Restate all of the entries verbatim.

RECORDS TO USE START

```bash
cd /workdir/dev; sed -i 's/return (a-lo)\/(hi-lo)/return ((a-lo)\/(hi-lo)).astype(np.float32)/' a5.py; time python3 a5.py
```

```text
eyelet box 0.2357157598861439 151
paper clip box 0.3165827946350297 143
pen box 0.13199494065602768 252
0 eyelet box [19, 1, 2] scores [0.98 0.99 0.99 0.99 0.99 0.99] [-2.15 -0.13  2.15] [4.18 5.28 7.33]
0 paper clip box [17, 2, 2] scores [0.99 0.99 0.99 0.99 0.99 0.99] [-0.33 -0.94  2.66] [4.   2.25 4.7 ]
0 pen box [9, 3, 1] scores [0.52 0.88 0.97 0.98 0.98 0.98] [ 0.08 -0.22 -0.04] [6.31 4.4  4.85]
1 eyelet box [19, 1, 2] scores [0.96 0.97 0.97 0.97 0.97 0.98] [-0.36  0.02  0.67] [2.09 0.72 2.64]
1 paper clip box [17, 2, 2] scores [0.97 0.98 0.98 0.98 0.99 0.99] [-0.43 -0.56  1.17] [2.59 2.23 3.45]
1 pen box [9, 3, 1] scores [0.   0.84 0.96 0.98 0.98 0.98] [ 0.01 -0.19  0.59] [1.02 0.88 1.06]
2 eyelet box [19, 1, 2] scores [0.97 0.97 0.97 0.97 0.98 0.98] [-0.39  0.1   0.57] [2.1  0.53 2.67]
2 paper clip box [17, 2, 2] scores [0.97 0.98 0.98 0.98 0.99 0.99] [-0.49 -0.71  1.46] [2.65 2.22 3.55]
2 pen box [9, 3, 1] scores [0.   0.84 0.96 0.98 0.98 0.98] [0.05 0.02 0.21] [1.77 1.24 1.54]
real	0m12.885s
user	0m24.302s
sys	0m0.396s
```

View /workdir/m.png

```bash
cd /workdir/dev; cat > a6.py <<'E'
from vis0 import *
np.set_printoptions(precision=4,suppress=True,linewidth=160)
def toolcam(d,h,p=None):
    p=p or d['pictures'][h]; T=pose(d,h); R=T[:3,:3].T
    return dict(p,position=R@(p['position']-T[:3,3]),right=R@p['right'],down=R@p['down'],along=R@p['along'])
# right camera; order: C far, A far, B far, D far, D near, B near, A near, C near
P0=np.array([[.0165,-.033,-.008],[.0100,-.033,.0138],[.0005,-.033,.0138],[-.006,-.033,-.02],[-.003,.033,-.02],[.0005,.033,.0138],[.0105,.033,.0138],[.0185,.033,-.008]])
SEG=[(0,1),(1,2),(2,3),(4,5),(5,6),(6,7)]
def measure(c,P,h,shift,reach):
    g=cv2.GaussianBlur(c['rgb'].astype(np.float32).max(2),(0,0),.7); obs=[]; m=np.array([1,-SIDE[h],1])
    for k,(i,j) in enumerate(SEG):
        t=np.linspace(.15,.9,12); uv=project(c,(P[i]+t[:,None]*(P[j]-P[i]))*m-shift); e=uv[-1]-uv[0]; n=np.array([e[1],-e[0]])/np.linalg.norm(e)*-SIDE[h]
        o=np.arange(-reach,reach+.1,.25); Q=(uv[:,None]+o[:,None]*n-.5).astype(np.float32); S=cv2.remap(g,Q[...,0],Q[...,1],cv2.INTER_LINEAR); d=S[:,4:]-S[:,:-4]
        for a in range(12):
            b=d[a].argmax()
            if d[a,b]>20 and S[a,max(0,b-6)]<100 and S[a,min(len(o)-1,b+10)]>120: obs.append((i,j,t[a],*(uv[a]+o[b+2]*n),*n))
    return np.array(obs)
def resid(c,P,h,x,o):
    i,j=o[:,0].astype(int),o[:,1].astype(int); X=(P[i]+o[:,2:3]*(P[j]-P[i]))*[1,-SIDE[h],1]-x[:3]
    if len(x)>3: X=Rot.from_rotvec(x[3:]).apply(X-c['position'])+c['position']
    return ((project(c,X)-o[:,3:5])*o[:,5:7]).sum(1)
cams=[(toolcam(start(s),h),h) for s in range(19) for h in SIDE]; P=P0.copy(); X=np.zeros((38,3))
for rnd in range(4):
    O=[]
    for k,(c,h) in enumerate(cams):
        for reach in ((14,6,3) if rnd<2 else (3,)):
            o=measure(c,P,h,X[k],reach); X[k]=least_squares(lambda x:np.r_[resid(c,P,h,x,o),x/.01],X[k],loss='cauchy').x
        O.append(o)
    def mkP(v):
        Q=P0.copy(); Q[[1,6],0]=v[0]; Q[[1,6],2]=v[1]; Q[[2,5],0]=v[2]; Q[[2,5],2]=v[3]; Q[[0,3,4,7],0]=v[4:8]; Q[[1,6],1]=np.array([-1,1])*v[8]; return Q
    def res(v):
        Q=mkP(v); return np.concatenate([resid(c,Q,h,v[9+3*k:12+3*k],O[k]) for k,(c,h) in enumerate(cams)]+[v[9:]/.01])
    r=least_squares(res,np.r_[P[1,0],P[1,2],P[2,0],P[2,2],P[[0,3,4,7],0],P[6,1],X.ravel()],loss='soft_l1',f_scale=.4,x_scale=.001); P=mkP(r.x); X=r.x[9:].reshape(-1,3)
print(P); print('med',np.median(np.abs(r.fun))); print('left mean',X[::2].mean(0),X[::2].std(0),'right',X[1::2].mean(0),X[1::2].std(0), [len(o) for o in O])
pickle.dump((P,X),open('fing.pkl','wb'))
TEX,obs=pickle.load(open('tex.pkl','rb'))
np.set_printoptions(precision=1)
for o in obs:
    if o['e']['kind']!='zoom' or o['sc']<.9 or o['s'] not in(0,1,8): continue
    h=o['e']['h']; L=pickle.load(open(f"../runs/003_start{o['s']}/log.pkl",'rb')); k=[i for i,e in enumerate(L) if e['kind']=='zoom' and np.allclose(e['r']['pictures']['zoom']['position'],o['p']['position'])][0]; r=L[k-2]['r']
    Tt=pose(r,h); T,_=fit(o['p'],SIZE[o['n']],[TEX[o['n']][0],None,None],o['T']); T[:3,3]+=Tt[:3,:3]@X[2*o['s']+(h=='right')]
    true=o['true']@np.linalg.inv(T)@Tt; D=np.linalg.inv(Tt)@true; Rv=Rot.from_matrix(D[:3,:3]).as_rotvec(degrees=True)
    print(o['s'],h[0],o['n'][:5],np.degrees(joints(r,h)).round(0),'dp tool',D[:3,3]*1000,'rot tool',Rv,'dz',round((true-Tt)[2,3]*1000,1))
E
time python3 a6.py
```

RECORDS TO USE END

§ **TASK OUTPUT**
```bash
cd /workdir/dev; sed -i 's/return (a-lo)\/(hi-lo)/return ((a-lo)\/(hi-lo)).astype(np.float32)/' a5.py; time python3 a5.py
```

```text
eyelet box 0.2357157598861439 151
paper clip box 0.3165827946350297 143
pen box 0.13199494065602768 252
0 eyelet box [19, 1, 2] scores [0.98 0.99 0.99 0.99 0.99 0.99] [-2.15 -0.13  2.15] [4.18 5.28 7.33]
0 paper clip box [17, 2, 2] scores [0.99 0.99 0.99 0.99 0.99 0.99] [-0.33 -0.94  2.66] [4.   2.25 4.7 ]
0 pen box [9, 3, 1] scores [0.52 0.88 0.97 0.98 0.98 0.98] [ 0.08 -0.22 -0.04] [6.31 4.4  4.85]
1 eyelet box [19, 1, 2] scores [0.96 0.97 0.97 0.97 0.97 0.98] [-0.36  0.02  0.67] [2.09 0.72 2.64]
1 paper clip box [17, 2, 2] scores [0.97 0.98 0.98 0.98 0.99 0.99] [-0.43 -0.56  1.17] [2.59 2.23 3.45]
1 pen box [9, 3, 1] scores [0.   0.84 0.96 0.98 0.98 0.98] [ 0.01 -0.19  0.59] [1.02 0.88 1.06]
2 eyelet box [19, 1, 2] scores [0.97 0.97 0.97 0.97 0.98 0.98] [-0.39  0.1   0.57] [2.1  0.53 2.67]
2 paper clip box [17, 2, 2] scores [0.97 0.98 0.98 0.98 0.99 0.99] [-0.49 -0.71  1.46] [2.65 2.22 3.55]
2 pen box [9, 3, 1] scores [0.   0.84 0.96 0.98 0.98 0.98] [0.05 0.02 0.21] [1.77 1.24 1.54]
real	0m12.885s
user	0m24.302s
sys	0m0.396s
```

View /workdir/m.png

```bash
cd /workdir/dev; cat > a6.py <<'E'
from vis0 import *
np.set_printoptions(precision=4,suppress=True,linewidth=160)
def toolcam(d,h,p=None):
    p=p or d['pictures'][h]; T=pose(d,h); R=T[:3,:3].T
    return dict(p,position=R@(p['position']-T[:3,3]),right=R@p['right'],down=R@p['down'],along=R@p['along'])
# right camera; order: C far, A far, B far, D far, D near, B near, A near, C near
P0=np.array([[.0165,-.033,-.008],[.0100,-.033,.0138],[.0005,-.033,.0138],[-.006,-.033,-.02],[-.003,.033,-.02],[.0005,.033,.0138],[.0105,.033,.0138],[.0185,.033,-.008]])
SEG=[(0,1),(1,2),(2,3),(4,5),(5,6),(6,7)]
def measure(c,P,h,shift,reach):
    g=cv2.GaussianBlur(c['rgb'].astype(np.float32).max(2),(0,0),.7); obs=[]; m=np.array([1,-SIDE[h],1])
    for k,(i,j) in enumerate(SEG):
        t=np.linspace(.15,.9,12); uv=project(c,(P[i]+t[:,None]*(P[j]-P[i]))*m-shift); e=uv[-1]-uv[0]; n=np.array([e[1],-e[0]])/np.linalg.norm(e)*-SIDE[h]
        o=np.arange(-reach,reach+.1,.25); Q=(uv[:,None]+o[:,None]*n-.5).astype(np.float32); S=cv2.remap(g,Q[...,0],Q[...,1],cv2.INTER_LINEAR); d=S[:,4:]-S[:,:-4]
        for a in range(12):
            b=d[a].argmax()
            if d[a,b]>20 and S[a,max(0,b-6)]<100 and S[a,min(len(o)-1,b+10)]>120: obs.append((i,j,t[a],*(uv[a]+o[b+2]*n),*n))
    return np.array(obs)
def resid(c,P,h,x,o):
    i,j=o[:,0].astype(int),o[:,1].astype(int); X=(P[i]+o[:,2:3]*(P[j]-P[i]))*[1,-SIDE[h],1]-x[:3]
    if len(x)>3: X=Rot.from_rotvec(x[3:]).apply(X-c['position'])+c['position']
    return ((project(c,X)-o[:,3:5])*o[:,5:7]).sum(1)
cams=[(toolcam(start(s),h),h) for s in range(19) for h in SIDE]; P=P0.copy(); X=np.zeros((38,3))
for rnd in range(4):
    O=[]
    for k,(c,h) in enumerate(cams):
        for reach in ((14,6,3) if rnd<2 else (3,)):
            o=measure(c,P,h,X[k],reach); X[k]=least_squares(lambda x:np.r_[resid(c,P,h,x,o),x/.01],X[k],loss='cauchy').x
        O.append(o)
    def mkP(v):
        Q=P0.copy(); Q[[1,6],0]=v[0]; Q[[1,6],2]=v[1]; Q[[2,5],0]=v[2]; Q[[2,5],2]=v[3]; Q[[0,3,4,7],0]=v[4:8]; Q[[1,6],1]=np.array([-1,1])*v[8]; return Q
    def res(v):
        Q=mkP(v); return np.concatenate([resid(c,Q,h,v[9+3*k:12+3*k],O[k]) for k,(c,h) in enumerate(cams)]+[v[9:]/.01])
    r=least_squares(res,np.r_[P[1,0],P[1,2],P[2,0],P[2,2],P[[0,3,4,7],0],P[6,1],X.ravel()],loss='soft_l1',f_scale=.4,x_scale=.001); P=mkP(r.x); X=r.x[9:].reshape(-1,3)
print(P); print('med',np.median(np.abs(r.fun))); print('left mean',X[::2].mean(0),X[::2].std(0),'right',X[1::2].mean(0),X[1::2].std(0), [len(o) for o in O])
pickle.dump((P,X),open('fing.pkl','wb'))
TEX,obs=pickle.load(open('tex.pkl','rb'))
np.set_printoptions(precision=1)
for o in obs:
    if o['e']['kind']!='zoom' or o['sc']<.9 or o['s'] not in(0,1,8): continue
    h=o['e']['h']; L=pickle.load(open(f"../runs/003_start{o['s']}/log.pkl",'rb')); k=[i for i,e in enumerate(L) if e['kind']=='zoom' and np.allclose(e['r']['pictures']['zoom']['position'],o['p']['position'])][0]; r=L[k-2]['r']
    Tt=pose(r,h); T,_=fit(o['p'],SIZE[o['n']],[TEX[o['n']][0],None,None],o['T']); T[:3,3]+=Tt[:3,:3]@X[2*o['s']+(h=='right')]
    true=o['true']@np.linalg.inv(T)@Tt; D=np.linalg.inv(Tt)@true; Rv=Rot.from_matrix(D[:3,:3]).as_rotvec(degrees=True)
    print(o['s'],h[0],o['n'][:5],np.degrees(joints(r,h)).round(0),'dp tool',D[:3,3]*1000,'rot tool',Rv,'dz',round((true-Tt)[2,3]*1000,1))
E
time python3 a6.py
```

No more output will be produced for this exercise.